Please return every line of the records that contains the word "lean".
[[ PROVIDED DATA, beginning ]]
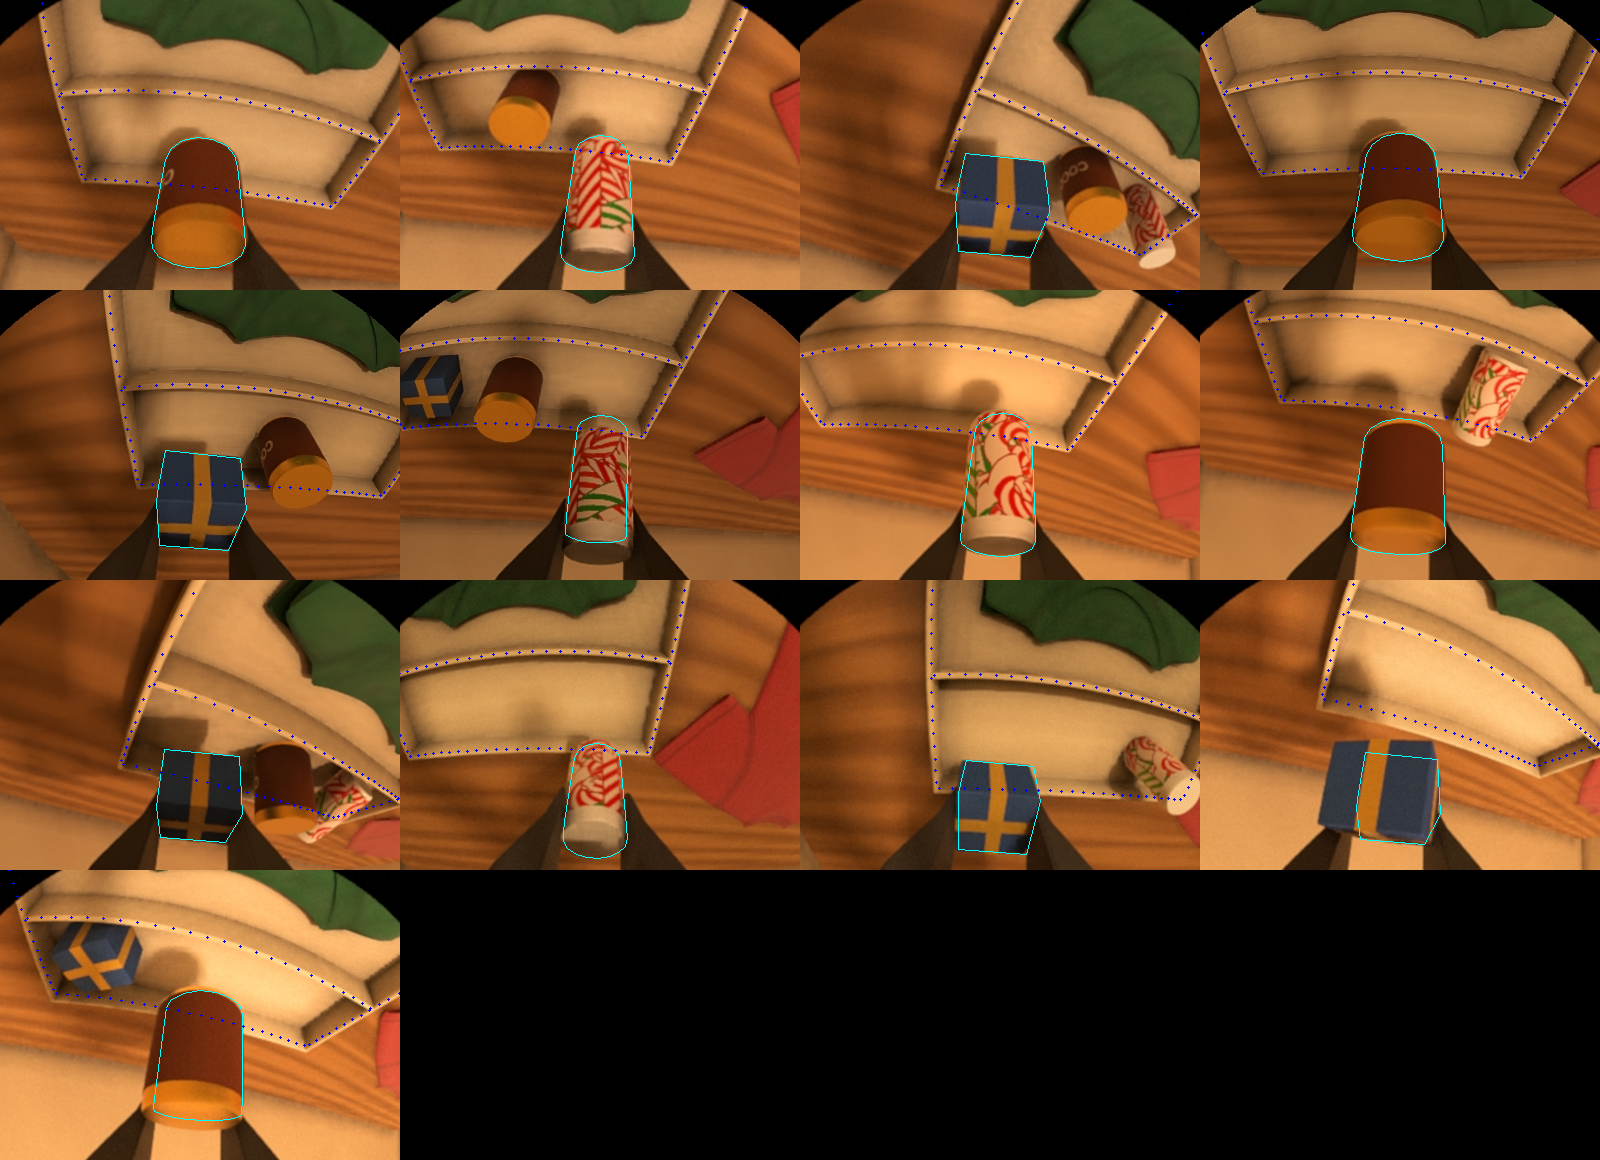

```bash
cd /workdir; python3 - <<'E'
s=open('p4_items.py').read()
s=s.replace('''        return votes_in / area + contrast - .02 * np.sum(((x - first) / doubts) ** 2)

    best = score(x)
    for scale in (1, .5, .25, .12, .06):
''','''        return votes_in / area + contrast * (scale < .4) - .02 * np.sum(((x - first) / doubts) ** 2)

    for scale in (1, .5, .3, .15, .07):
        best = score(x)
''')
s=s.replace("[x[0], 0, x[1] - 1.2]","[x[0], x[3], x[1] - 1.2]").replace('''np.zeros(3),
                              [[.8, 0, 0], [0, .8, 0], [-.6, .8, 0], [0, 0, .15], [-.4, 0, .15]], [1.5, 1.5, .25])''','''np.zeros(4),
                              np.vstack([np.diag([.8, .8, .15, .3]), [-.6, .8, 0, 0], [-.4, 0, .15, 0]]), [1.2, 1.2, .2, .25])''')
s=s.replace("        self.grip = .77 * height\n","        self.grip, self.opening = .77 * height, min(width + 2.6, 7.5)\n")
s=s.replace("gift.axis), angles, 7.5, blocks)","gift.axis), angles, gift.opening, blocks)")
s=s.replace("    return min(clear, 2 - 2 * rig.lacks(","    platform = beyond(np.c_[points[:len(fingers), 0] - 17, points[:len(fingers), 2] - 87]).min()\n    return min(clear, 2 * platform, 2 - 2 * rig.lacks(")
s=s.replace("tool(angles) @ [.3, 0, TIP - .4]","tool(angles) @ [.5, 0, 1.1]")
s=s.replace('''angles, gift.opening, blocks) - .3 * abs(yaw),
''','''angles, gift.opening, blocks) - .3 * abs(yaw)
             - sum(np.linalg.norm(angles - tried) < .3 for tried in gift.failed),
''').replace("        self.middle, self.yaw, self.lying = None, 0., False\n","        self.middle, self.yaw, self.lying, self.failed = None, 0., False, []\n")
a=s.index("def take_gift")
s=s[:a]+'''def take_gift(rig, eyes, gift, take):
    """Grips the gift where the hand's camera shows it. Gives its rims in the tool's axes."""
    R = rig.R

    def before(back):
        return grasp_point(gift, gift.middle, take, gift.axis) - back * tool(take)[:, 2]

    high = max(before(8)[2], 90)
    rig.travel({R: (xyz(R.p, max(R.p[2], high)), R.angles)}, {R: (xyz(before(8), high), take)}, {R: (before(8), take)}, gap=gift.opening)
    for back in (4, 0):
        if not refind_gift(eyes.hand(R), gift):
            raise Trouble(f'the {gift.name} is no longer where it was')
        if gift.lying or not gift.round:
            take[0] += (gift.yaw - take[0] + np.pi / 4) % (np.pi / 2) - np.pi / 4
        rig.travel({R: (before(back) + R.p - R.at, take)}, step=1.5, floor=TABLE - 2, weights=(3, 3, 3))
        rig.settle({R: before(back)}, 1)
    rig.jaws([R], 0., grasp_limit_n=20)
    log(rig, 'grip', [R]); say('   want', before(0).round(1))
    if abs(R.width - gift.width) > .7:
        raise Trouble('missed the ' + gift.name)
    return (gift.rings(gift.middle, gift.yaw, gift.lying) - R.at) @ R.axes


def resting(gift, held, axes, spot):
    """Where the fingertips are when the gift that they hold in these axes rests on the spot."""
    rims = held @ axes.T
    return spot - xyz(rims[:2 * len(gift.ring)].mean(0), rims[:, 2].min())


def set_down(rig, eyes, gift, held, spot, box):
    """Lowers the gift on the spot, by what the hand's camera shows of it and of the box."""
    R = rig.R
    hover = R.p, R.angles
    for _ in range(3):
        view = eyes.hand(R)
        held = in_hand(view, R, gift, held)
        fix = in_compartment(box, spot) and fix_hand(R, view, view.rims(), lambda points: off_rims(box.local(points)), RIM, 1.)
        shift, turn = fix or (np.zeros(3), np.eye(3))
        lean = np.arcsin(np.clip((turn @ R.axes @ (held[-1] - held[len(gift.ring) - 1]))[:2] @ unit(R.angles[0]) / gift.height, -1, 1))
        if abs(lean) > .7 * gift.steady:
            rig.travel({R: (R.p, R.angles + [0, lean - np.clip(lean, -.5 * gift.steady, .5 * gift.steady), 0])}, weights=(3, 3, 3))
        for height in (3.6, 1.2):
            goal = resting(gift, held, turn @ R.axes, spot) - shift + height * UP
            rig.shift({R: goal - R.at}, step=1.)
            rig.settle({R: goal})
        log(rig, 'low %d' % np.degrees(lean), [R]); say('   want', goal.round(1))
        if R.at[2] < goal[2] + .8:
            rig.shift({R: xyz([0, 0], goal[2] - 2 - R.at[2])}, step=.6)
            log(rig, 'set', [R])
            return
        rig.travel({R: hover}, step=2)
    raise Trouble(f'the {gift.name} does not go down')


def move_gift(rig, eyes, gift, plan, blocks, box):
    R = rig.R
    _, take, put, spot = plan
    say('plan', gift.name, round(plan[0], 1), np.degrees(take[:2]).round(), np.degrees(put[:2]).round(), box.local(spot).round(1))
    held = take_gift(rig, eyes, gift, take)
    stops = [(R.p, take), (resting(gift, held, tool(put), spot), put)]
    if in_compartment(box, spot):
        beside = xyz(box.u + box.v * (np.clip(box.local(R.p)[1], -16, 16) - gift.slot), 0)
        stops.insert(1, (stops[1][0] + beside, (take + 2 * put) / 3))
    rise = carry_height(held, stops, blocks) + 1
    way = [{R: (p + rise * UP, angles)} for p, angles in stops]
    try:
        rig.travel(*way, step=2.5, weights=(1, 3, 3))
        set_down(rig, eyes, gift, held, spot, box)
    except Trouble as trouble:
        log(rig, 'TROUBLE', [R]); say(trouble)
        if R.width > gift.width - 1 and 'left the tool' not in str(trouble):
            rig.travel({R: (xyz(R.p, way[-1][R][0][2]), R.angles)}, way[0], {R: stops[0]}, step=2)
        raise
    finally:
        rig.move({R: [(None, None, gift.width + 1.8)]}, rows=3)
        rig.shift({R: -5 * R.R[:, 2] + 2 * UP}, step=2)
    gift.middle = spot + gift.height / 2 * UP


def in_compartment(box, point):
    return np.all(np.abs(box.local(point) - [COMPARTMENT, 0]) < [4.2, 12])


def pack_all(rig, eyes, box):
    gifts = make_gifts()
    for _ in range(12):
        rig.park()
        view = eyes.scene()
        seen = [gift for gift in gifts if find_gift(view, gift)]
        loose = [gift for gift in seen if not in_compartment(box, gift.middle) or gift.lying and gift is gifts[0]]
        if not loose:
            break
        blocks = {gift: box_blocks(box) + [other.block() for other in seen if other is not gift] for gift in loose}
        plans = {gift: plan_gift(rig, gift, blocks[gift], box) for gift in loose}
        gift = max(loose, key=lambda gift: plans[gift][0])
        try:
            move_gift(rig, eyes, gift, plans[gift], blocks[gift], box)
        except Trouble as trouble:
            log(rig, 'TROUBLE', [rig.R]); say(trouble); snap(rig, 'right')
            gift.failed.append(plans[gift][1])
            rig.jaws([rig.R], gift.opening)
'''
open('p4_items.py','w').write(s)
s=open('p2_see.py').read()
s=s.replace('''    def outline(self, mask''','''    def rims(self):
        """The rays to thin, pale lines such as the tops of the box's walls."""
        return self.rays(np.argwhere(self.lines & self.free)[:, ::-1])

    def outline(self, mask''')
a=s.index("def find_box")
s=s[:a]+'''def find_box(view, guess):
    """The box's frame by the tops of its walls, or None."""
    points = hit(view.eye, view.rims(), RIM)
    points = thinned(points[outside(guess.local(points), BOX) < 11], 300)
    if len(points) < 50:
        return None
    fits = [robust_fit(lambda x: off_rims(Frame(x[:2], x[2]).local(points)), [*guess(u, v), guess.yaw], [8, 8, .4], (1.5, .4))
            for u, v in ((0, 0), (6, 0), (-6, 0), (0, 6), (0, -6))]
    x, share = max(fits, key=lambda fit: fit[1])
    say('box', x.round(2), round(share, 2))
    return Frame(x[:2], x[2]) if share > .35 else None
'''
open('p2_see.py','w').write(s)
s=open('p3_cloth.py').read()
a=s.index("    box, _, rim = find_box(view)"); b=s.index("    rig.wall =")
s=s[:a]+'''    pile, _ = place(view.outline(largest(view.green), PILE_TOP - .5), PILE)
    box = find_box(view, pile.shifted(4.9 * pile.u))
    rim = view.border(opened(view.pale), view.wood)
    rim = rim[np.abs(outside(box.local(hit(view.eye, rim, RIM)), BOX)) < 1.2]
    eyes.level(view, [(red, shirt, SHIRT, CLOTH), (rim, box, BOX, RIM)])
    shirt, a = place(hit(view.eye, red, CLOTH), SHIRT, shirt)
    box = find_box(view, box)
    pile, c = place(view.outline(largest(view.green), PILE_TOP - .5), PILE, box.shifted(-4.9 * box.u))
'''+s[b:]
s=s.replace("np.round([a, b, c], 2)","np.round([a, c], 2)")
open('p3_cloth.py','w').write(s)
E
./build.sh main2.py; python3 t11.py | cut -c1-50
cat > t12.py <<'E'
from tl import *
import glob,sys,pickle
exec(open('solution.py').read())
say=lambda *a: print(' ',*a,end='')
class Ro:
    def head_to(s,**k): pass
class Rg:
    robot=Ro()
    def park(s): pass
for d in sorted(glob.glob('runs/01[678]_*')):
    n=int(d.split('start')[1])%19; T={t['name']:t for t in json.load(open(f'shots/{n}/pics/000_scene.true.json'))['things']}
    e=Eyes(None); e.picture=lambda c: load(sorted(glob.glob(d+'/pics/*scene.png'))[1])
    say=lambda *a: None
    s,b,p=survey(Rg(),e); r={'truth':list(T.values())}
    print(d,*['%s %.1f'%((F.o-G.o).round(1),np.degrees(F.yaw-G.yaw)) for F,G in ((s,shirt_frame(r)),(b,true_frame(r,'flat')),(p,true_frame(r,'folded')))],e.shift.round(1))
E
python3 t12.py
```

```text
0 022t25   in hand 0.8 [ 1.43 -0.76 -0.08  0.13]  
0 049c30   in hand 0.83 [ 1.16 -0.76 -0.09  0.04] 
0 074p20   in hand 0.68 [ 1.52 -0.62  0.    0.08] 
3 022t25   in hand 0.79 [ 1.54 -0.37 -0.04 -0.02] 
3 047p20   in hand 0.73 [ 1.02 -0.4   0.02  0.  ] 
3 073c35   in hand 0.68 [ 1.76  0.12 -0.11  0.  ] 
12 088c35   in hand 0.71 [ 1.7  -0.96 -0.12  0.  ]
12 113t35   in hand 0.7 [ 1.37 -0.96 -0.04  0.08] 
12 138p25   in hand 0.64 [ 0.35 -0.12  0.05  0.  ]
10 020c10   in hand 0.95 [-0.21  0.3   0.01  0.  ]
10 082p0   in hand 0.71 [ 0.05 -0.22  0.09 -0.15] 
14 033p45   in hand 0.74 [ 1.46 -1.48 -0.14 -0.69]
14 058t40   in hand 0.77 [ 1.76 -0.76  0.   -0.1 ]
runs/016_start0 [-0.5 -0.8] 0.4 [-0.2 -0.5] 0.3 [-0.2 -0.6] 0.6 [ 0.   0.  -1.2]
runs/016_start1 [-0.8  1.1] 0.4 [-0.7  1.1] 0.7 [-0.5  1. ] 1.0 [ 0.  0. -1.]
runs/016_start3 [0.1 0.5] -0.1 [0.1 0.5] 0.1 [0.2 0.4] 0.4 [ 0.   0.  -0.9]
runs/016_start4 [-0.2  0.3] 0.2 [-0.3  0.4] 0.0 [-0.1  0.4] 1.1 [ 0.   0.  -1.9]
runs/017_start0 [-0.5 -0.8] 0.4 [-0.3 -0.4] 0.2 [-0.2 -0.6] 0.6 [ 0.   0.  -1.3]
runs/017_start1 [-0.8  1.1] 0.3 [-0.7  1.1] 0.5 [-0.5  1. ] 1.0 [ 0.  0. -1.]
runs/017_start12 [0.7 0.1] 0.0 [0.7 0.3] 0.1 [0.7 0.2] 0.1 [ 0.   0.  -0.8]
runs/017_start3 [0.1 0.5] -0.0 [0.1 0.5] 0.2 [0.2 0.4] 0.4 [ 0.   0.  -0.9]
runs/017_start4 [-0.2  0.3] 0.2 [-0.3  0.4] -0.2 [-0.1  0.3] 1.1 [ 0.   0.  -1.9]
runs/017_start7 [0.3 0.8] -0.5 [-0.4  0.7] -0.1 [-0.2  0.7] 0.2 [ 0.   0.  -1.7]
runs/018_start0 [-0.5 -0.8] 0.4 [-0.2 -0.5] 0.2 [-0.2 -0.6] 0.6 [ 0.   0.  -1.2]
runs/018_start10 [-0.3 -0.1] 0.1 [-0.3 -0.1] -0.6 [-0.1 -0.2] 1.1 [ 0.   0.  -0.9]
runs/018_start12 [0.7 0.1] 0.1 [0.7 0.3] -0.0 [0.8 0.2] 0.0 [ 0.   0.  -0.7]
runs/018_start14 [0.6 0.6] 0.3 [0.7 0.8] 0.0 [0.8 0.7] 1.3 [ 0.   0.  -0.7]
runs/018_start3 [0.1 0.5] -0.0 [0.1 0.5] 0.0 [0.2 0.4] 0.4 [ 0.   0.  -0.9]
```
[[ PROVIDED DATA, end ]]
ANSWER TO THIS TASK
        lean = np.arcsin(np.clip((turn @ R.axes @ (held[-1] - held[len(gift.ring) - 1]))[:2] @ unit(R.angles[0]) / gift.height, -1, 1))
        if abs(lean) > .7 * gift.steady:
            rig.travel({R: (R.p, R.angles + [0, lean - np.clip(lean, -.5 * gift.steady, .5 * gift.steady), 0])}, weights=(3, 3, 3))
        log(rig, 'low %d' % np.degrees(lean), [R]); say('   want', goal.round(1))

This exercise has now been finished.